Archives for October 2011

Customer Service, Auto Collision Repair and Social Media

10/06/2011 By Jayme Soulati

When there was hail damage to my beloved orange Mini Cooper convertible, I was devastated, yet counted our lucky stars kidlet and I survived driving in the tornado. The experience following to get my vehicle repaired was eye-opening and resulted in my blog post and Facebook posting on the “offender’s” fan page.

This is a piece about vehicle collision repair shops or auto body shops or whatever you’d like to call them. The teams in these businesses, often mom-and-pop establishments or franchises or dealerships, have to work daily with customers who have angst, stress, injury, insurance issues, and are expecting to spend dollars to repair their vehicles.

I’ve spoken with many experts of late about the situation that exists in body shops — they are behind the times in how they service customers, how they engage with customers, and how they perfect their own customer service to ensure a new customer returns for future work.

Here’s what I recommend right now for any body shop, collision repair facility, or dealership:

>> Bring in a public relations/marketing practitioner with expertise in social media to meet with your team, observe and analyze how services are rendered.

>> Allow that expert (Hi?!) to conduct a social media analysis to determine your collision repair facility’s brand and influence on social channels. That includes Facebook, Yelp, Twitter, Foursquare/Gowalla, daily deals/Groupon, and others.

>> Select one point of contact from the customer service team in the body shop to get trained in social media. That person can work with the public relations practitioner to learn why social media is critical, how to listen to customers, how to document what they say and follow-up, how to ask for a review on Yelp, and how to keep them coming back for more services (beyond auto body repair).

>> The contact internally becomes basically tied at the hip with the public relations consultant so that content can be delivered across channels within the regional boundaries of that business.

Social Media Campaign

The social media campaign could look like this:

>> Analyze the website and freshen it to be customer centric; write for the customer to entice and convince them that your brand, reputation and service are solid.

>> Establish a Facebook fan page and add the buttons to your facility’s website.
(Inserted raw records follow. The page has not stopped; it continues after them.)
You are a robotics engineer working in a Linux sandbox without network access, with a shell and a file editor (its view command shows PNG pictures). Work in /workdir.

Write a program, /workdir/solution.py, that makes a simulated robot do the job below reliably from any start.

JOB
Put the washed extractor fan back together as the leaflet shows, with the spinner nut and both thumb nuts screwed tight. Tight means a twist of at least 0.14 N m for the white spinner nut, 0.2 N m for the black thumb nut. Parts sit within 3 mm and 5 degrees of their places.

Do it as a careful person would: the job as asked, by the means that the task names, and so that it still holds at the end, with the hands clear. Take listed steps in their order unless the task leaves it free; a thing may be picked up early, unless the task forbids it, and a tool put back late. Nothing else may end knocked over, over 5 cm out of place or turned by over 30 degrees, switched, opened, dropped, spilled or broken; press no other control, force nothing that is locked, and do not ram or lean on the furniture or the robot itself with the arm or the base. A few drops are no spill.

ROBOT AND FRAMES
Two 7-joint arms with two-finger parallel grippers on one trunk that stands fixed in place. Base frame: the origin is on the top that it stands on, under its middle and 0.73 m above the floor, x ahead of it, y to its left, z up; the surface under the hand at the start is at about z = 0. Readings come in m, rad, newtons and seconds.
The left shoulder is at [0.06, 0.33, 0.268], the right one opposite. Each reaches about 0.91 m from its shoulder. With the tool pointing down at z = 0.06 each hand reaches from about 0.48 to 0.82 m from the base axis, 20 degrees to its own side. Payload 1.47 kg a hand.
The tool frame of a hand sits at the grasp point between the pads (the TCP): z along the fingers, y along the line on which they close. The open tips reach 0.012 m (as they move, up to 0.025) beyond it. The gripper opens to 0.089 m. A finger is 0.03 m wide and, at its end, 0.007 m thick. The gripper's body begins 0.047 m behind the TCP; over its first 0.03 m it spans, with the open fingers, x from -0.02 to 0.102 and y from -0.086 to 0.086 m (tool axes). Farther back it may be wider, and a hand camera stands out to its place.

>> Launch a profile on Yelp and ask for reviews from customers you know had a good experience. Put up a coupon on Yelp good for an oil change and tire rotation.

>> Explore a daily deal with the area newspaper or buy a Groupon campaign to bring in new prospects. When they come in for the first time for services other than auto body repair, take them on a tour of your facility and show them the capability you have for detailing and collision repair. (The most fascinating thing about collision repair services or a personal injury law firm, for example, is that you don’t know where your next customer is coming from until there is an accident.)

>>Record the name and email of the prospect in a database you launch and add this to Constant Contact. You’ll launch a newsletter perhaps four to five times annually about collision repair, auto health checklist, and more.

>>On the business website (which should be updated), add a form that says “Register for our Newsletter here.” When you capture names, they get added to the database and they get the email newsletter.

Conclusions

The point I’m making is this:

Customer service begins on the frontlines, but it doesn’t end there.

>>Customer service begins prior to that person ever entering your business.

>>Customer service has to happen during the entire face-to-face experience.

>>Customer service requires “the ask” to invite a post-visit review (either a Yelp rating, or Facebook posting, or register for our newsletter).

>>Customer service is a follow-up phone call or survey to ensure satisfaction, and it is also a real and genuine person concerned that a customer had a good experience while in a place of business.

For years, we’ve all said, “customer service is dead.” Isn’t it high time those charged with customer service in small businesses get a little more creative to earn and keep a customer?

 

 

Filed Under: Social Media Strategy Tagged With: auto repair, Collision Repair, customer service, Social Media

Freedom of Expression or Decapitation

10/04/2011 By Jayme Soulati

At the risk of a beheading, and this is no joke, I’m sticking my neck out (that is a joke) to decry the horrific and terroristic behavior of a drug cartel that uses Z in Mexico. I won’t use its name to be somewhat cautious on this side of the border.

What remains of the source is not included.